Calgary Mayor Naheed Nenshi says it could take days or weeks to deal with damage caused by the second summer snowstorm to hit Alberta this month.

As most Canadians ease into autumn, residents of southern Alberta are contending with massive power outages, downed tree branches and slippery roads after yet another early blast of winter snow.

The amount of damage has not yet been assessed, Nenshi said, but warned cleanup wasn't going to happen overnight.

"We don't have a sense of it yet, but certainly, depending on the part of the city you're in ... I was shocked at the damage," he said, speaking at the city's emergency operations center.

While most schools remained open, some organizations – including the Calgary Zoo – were closed for business.

The snow is weighing down trees, causing branches to snap and take down power lines. Nenshi said the city would likely lose hundreds of mature trees from the wet, heavy snow.

"We are going to see some real damage and that is an extraordinary shame," he said. "I know how hard generations of people in this community have worked to build the tree canopy, but right now our focus is to make sure those fallen ones don't hurt people and don't cause further damage."

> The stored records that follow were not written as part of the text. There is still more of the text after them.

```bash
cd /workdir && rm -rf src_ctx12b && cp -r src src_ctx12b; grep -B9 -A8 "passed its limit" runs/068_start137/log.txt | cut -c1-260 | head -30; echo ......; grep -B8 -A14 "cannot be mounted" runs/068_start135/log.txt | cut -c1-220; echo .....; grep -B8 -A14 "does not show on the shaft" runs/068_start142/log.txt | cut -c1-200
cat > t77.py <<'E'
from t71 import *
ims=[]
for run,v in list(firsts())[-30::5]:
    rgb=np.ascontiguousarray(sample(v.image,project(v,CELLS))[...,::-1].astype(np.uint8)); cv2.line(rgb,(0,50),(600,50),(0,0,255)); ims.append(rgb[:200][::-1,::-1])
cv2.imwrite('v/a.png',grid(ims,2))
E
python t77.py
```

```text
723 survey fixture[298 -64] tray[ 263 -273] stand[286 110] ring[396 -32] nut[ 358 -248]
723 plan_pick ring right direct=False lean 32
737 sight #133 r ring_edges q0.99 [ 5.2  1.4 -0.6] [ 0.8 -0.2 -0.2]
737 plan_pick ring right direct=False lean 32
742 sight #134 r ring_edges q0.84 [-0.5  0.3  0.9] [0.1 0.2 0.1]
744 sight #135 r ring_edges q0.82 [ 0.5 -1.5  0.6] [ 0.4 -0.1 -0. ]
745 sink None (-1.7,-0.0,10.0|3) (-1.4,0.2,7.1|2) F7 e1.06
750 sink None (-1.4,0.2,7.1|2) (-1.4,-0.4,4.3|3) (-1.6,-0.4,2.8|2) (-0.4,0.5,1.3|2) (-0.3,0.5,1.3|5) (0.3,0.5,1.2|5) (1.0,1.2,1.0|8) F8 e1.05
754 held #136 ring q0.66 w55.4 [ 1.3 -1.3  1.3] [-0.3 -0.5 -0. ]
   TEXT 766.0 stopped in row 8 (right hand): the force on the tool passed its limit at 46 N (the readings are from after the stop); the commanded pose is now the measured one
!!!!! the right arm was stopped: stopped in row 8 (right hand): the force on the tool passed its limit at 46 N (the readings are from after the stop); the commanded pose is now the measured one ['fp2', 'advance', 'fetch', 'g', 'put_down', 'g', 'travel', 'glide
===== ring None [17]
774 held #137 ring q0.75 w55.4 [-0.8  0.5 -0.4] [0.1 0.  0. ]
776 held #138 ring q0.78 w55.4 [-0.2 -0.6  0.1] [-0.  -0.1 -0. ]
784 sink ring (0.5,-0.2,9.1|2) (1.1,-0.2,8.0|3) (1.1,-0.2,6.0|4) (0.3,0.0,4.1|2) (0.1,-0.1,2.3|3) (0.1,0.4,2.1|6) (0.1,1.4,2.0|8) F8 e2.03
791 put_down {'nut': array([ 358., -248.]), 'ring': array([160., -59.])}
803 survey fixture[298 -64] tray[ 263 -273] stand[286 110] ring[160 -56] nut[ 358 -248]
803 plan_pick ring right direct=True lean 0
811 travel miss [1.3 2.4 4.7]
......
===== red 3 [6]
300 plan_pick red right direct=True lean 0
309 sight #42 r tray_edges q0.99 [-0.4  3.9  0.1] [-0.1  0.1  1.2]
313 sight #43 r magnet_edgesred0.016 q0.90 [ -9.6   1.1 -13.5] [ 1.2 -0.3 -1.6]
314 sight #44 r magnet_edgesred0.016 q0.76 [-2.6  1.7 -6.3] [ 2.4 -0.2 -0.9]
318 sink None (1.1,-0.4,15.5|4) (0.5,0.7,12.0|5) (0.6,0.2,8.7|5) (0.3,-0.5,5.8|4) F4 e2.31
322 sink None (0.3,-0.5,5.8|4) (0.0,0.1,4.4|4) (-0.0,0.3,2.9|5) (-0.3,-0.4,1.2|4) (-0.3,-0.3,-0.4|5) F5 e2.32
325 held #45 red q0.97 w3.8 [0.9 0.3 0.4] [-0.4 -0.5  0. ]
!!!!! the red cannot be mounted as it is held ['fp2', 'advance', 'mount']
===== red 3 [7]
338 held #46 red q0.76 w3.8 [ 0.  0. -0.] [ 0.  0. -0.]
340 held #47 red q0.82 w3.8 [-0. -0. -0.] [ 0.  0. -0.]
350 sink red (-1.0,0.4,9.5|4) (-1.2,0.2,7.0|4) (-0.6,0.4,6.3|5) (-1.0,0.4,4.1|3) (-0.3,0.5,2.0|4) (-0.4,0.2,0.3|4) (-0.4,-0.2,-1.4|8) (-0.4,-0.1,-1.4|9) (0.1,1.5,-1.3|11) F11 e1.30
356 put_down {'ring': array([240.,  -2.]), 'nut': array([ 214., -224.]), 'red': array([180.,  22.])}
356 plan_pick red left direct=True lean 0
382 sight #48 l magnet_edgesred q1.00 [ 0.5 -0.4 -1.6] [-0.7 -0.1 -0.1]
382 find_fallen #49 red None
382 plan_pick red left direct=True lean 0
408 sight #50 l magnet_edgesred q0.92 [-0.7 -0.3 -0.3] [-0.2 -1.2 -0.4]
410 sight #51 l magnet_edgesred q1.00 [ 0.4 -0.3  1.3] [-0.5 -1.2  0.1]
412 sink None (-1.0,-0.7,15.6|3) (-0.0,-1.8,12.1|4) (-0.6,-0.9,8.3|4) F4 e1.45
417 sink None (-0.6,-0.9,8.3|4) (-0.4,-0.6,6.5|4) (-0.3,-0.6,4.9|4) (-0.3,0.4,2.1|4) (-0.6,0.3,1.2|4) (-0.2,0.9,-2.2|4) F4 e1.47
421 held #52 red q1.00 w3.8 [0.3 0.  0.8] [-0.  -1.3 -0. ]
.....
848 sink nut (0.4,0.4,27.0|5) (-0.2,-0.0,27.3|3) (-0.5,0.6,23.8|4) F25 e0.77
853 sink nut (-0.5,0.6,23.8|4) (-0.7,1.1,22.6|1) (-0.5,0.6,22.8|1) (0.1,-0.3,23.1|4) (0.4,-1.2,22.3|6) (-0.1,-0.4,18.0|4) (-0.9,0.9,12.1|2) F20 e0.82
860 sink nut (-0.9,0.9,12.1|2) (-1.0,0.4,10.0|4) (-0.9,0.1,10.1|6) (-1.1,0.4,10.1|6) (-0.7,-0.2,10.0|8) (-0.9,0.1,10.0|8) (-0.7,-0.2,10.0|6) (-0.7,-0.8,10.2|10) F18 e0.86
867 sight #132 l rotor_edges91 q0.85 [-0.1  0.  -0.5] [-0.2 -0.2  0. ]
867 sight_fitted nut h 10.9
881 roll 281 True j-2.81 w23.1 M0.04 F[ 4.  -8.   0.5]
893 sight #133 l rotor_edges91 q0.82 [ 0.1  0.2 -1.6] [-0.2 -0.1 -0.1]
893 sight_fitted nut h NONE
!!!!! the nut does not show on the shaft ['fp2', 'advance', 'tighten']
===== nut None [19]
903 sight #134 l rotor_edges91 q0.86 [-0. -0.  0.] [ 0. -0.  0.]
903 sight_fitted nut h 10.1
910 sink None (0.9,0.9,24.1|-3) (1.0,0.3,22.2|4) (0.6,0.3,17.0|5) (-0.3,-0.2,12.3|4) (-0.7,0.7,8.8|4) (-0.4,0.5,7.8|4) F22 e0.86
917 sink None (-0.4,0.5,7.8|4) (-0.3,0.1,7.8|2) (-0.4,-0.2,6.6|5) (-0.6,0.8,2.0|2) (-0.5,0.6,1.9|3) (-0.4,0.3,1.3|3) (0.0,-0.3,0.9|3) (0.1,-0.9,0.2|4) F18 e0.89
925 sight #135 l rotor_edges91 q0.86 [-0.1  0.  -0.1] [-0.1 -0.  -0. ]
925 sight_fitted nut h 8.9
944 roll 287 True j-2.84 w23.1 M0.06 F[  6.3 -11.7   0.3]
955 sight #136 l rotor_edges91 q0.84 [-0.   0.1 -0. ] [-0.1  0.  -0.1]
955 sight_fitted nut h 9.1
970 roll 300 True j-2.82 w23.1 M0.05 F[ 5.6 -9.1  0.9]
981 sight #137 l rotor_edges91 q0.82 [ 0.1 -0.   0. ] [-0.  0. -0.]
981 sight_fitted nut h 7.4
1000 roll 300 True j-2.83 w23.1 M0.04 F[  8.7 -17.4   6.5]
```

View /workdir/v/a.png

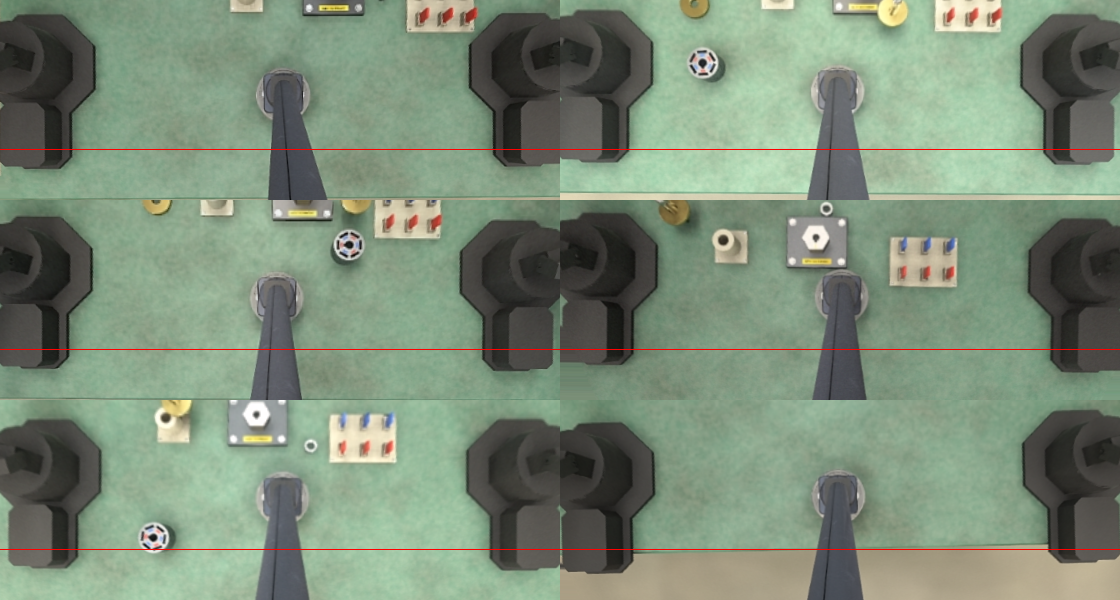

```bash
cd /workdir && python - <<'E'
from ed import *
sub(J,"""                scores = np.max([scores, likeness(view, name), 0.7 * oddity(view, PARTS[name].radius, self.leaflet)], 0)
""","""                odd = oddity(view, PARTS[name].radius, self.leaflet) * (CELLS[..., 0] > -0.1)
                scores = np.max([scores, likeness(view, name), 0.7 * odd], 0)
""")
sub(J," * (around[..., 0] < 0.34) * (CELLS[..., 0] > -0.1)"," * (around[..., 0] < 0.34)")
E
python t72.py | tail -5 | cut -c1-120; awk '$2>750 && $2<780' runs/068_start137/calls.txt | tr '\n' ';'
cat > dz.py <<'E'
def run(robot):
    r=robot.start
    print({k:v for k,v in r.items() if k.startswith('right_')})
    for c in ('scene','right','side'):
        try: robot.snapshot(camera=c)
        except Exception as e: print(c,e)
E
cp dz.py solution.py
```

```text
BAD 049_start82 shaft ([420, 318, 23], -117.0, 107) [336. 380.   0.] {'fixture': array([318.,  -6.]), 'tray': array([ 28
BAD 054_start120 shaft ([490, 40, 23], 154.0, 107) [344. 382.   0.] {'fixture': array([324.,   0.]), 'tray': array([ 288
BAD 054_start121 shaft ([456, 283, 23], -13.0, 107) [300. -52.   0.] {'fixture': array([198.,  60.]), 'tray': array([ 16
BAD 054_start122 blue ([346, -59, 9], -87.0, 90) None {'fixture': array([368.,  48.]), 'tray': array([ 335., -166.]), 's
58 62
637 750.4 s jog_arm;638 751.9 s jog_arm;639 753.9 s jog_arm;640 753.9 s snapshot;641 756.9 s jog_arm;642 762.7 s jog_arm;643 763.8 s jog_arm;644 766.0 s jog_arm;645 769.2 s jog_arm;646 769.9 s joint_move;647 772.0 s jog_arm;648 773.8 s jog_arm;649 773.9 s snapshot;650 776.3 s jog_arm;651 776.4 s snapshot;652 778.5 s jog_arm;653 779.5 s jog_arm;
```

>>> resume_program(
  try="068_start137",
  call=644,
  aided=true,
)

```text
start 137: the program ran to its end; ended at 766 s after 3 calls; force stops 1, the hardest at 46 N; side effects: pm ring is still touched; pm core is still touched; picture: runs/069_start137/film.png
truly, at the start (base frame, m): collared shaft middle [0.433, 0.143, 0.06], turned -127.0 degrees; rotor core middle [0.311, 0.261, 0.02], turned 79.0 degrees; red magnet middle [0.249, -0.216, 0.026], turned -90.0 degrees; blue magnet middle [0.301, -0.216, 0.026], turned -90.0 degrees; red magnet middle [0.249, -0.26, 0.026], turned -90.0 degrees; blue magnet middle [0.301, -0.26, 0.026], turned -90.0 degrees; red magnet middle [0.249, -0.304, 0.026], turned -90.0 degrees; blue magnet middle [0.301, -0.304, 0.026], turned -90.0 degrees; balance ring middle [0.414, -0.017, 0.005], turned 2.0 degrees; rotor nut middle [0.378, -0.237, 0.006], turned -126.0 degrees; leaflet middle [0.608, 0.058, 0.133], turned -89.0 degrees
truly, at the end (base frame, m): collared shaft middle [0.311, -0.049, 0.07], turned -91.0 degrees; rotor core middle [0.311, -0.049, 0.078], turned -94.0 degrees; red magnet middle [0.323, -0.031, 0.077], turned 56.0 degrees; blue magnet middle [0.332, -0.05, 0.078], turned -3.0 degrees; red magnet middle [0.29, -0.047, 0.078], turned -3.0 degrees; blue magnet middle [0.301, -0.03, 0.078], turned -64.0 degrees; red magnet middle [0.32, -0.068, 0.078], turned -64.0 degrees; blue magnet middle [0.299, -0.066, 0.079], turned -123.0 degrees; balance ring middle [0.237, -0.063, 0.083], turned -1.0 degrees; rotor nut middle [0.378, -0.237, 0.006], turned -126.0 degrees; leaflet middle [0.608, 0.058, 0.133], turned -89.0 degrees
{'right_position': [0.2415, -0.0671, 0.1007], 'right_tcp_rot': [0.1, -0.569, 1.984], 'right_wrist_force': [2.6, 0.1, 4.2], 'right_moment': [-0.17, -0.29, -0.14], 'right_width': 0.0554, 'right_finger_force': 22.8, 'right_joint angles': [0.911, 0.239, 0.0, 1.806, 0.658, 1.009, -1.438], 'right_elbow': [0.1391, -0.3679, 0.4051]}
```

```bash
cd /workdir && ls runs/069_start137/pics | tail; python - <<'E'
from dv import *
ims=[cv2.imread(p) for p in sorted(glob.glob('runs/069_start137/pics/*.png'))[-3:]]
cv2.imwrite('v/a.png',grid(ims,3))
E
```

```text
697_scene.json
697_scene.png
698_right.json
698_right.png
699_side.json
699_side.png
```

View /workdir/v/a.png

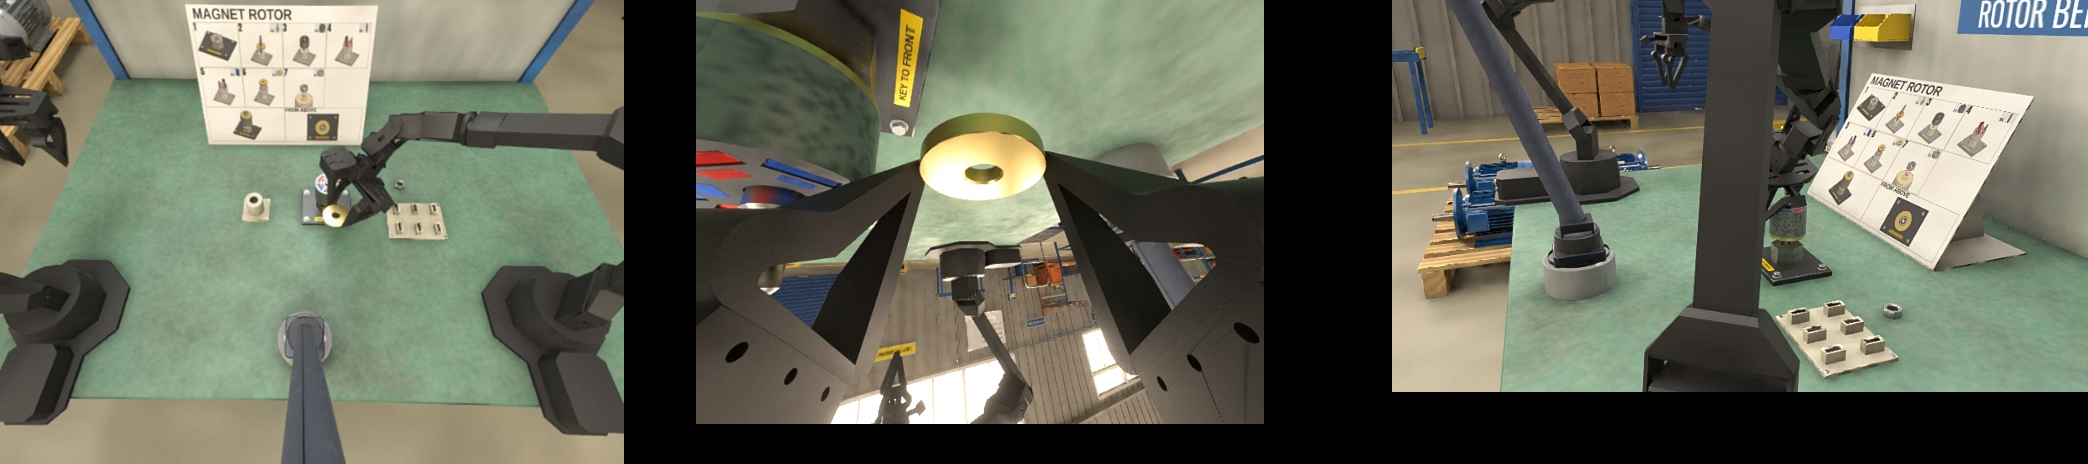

About 10 centimetres of snow was expected to fall in Calgary throughout the day Wednesday, in addition to what had accumulated overnight. A heavy snowfall warning was in place for much of the morning, but ended by mid-afternoon.

Calgarians were already busy cleaning up after a first late-summer snowstorm brought several centimetres of snow to the city Monday --  a drastic change in weather conditions from Sunday, when a high of 25 C was recorded.

Wednesday's morning commute was messy, as Calgary police dealt with more than 50 reported crashes.

Power utility ENMAX said it deployed extra crews to deal with power outages, which at one point were affecting about 30,000 people in at least 34 neighbourhoods. The power outages also caused traffic lights to go out.

“Please drive carefully, lots of traffic lights are out,” ENMAX tweeted. “Thanks for your patience on this cold and dark morning!”

As plows and sanders continue to clean up the streets, emergency officials are urging drivers to take extra time due to slippery road conditions. The mayor is also asking commuters to stagger their commute home to ease congestion on the roads.

Calgary Fire has responded to more than 200 calls, while municipal helpline 311 says it’s received nearly 1,400 calls about problems across the city.

Both the public and Catholic school boards say schools will remain open, however, there have been reports that some schools are experiencing power issues.

The Calgary Zoo said it would not be open to the public on Wednesday, after heavy snowfall accumulated on trees and near zoo pathways.

“The safety of our guests, staff and animals is our top priority,” zoo officials said in a statement.